POJOK BERITAKU

Pemicu Mahasiswi Tolak Jadwal Piket Sampai Bikin Dokter Koas Dianiaya, Mau Liburan ke Eropa?

Spread the love


Mahasiswi dokter koas Lady Aurellia dikabarkan ingin liburan ke Eropa saat Natal dan Tahun Baru sehingga menolak jadwal piket yang ditetapkan Luthfi, Ketua atau Chief Koas Fakultas Kedokteran Universitas Sriwijaya (Unsri).

Penolakan jadwal piket ini berujung pada penganiayaan Luthfi yang dilakukan oleh sopir keluarga Lady, inisial DT.

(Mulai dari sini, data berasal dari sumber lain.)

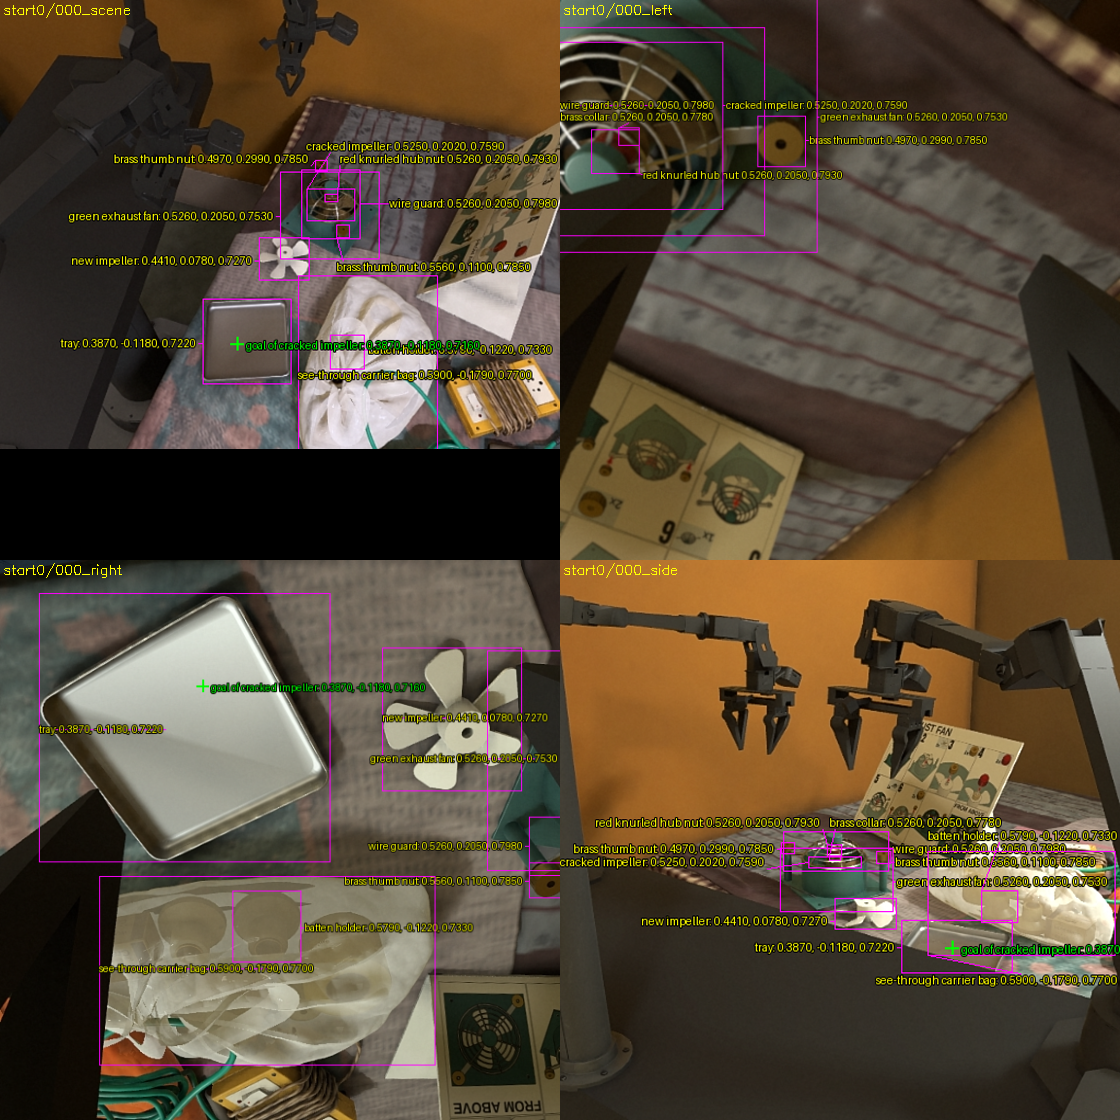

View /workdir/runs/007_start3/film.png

Akibatnya, Luthfi mengalami luka memar di bagian pelipis mata, wajah dan bagian lainnya, sehingga harus mendapatkan perawatan intensif di RS Bhayangkara Palembang.

Peristiwa penganiayaan itu terjadi saat Luthfi bertemu dengan orang tua Lady.

Berawal saat Lady tak terima mendapat jadwal piket di akhir tahun yang diberikan oleh Lutfi, lalu ia mengadu ke orang tuanya.

Sang ibu, Sri Meilina, lantas mengajak Lutfi untuk bertemu di sebuah kafe di Jalan Demang Lebar Daun, Palembang pada Rabu, 11 Desember 2024.

Sri Meilina membawa DT untuk berbicara dengan Lutfhi terkait pergantian piket koas di tahun baru.

Namun, pertemuan itu berujung pada aksi kekerasan. DT tersulut emosi hingga melayangkan pukulan berkali-kali ke tubuh Lutfi.

Aksi penganiayaan DT terhadap dokter koas itu pun menjadi viral di media sosial.

Penganiayaan terekam dalam sebuah video dengan durasi video 12 detik.

Usut punya usut, alasan Lady menolak jadwal piket di akhir tahun, karena ia ingin liburan ke Eropa bersama keluarganya.

Atas kabar yang beredar, kuasa hukum keluarga Lady, Titis Rachmawati pun mengungkap alasan mahasiswi itu menolak jadwal piket dari Lutfi.

Ia membantah Lady menolak jadwal piket untuk liburan ke Eropa bersama keluarga.

“Itu sudah dilebihkan, enggak ada liburan,” kata Titis.

Menurutnya, Lady ingin meminta piket dijadwal ulang karena mengalami tingkat stres sebagai tenaga medis.

Apalagi Lady baru diterjunkan ke masyarakat dan harus menghadapi banyaknya pasien di rumah sakit. 

Titis mengatakan, mental Lady belum siap betul menghadapi hal itu sehingga mengalami stres.

“Tingkat stres orang tidak bisa mengukurnya, apalagi baru diterjunkan ke masyarakat. Belum siap betul,” jelasnya.

Titis meminta agar masyarakat tidak mudah terprovokasi terkait isu yang berseliweran di media sosial.

“Jangan judge seseorang, karena medsos kan sudah diatur Undang-undang ITE,” tuturnya.